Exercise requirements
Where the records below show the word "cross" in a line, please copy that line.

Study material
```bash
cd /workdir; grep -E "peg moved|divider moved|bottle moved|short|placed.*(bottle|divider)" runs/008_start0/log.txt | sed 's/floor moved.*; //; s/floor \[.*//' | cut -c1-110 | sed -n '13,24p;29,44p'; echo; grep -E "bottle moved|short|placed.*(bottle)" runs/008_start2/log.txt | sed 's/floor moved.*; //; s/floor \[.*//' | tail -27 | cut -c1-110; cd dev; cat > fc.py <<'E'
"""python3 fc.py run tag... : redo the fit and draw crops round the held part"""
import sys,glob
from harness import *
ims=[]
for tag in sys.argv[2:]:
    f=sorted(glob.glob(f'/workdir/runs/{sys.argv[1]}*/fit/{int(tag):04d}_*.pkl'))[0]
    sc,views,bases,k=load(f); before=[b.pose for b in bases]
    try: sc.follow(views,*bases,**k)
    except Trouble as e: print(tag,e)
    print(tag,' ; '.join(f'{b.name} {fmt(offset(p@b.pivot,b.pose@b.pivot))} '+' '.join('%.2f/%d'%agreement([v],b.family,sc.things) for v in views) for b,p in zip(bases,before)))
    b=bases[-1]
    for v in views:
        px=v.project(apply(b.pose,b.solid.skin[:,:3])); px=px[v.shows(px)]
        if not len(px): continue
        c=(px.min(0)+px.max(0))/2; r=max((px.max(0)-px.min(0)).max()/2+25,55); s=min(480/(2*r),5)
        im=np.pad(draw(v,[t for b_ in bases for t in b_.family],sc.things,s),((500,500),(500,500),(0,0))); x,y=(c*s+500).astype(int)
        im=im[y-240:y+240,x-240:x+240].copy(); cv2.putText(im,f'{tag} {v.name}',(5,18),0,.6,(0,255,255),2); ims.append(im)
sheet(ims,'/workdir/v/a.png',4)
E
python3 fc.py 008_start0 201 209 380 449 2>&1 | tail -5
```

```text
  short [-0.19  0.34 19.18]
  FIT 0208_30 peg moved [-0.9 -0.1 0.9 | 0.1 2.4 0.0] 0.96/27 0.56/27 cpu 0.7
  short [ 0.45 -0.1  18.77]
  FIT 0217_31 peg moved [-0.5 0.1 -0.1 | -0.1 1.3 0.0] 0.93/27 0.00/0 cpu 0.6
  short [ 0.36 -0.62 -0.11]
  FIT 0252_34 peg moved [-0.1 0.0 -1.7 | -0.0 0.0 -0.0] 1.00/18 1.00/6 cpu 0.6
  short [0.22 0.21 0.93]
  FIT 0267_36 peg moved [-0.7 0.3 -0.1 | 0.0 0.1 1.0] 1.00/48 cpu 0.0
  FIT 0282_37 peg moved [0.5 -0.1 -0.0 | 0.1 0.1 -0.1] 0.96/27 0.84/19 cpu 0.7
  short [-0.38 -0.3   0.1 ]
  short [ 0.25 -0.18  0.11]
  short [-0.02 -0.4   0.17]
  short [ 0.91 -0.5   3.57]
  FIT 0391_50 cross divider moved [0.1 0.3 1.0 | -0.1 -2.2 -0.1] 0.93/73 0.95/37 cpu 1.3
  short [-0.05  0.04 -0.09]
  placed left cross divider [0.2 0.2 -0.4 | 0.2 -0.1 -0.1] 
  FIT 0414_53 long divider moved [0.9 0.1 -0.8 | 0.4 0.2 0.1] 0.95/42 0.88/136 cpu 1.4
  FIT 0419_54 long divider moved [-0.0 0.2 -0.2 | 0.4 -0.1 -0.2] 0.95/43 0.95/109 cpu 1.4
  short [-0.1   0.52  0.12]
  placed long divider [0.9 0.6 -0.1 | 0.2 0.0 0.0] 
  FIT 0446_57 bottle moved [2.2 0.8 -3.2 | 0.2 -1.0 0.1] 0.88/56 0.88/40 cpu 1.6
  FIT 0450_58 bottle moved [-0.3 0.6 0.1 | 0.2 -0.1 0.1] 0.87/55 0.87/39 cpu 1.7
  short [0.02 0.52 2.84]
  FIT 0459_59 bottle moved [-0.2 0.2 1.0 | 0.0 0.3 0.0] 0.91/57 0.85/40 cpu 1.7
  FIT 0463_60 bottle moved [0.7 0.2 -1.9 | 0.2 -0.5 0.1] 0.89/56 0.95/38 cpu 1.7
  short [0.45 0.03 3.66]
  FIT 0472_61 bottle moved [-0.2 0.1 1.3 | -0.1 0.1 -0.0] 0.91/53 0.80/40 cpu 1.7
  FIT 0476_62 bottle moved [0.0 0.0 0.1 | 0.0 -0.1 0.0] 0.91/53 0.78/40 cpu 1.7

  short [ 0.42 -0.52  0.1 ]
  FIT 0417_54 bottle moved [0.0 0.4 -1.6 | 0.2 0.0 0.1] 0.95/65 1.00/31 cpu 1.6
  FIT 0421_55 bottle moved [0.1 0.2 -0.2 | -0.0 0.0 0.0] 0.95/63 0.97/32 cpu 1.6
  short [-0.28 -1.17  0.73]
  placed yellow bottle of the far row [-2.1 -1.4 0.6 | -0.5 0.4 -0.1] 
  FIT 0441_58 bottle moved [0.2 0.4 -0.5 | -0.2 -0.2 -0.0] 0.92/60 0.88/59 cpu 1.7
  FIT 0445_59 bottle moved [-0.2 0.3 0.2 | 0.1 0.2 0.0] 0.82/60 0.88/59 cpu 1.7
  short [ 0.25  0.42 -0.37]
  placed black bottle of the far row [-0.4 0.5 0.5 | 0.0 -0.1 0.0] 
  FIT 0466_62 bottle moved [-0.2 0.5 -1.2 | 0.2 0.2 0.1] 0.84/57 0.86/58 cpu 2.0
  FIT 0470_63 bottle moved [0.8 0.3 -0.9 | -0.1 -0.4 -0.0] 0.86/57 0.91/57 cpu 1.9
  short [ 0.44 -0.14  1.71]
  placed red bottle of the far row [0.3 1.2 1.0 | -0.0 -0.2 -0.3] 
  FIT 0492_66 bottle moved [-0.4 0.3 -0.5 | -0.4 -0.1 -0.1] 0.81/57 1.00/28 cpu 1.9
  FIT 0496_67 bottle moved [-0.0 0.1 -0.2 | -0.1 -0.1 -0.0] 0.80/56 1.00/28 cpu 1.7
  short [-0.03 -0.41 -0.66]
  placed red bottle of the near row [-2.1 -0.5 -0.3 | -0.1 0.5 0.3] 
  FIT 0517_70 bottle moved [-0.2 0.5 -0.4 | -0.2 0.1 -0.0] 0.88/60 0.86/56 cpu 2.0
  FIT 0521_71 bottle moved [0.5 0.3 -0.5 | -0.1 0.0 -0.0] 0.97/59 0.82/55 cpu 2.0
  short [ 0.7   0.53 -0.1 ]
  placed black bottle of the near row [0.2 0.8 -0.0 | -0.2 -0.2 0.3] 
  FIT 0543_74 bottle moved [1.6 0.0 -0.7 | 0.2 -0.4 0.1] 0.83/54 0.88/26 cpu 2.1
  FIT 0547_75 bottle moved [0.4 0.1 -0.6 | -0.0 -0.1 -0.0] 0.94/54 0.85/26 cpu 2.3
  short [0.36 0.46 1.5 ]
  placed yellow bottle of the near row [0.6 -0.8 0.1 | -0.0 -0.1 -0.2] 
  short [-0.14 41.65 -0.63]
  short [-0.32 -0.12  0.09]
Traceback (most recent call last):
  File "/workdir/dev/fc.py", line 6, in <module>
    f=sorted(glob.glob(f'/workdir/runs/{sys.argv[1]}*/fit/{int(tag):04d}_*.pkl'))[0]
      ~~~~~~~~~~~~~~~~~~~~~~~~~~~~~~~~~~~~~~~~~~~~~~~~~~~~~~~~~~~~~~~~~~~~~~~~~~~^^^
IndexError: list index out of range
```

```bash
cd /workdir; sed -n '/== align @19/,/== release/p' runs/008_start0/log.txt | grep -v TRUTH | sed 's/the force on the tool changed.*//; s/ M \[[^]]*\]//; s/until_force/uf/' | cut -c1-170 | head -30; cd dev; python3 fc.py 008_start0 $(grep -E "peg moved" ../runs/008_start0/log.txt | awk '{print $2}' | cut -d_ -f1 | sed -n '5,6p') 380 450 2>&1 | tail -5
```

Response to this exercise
  FIT 0391_50 cross divider moved [0.1 0.3 1.0 | -0.1 -2.2 -0.1] 0.93/73 0.95/37 cpu 1.3
  placed left cross divider [0.2 0.2 -0.4 | 0.2 -0.1 -0.1] 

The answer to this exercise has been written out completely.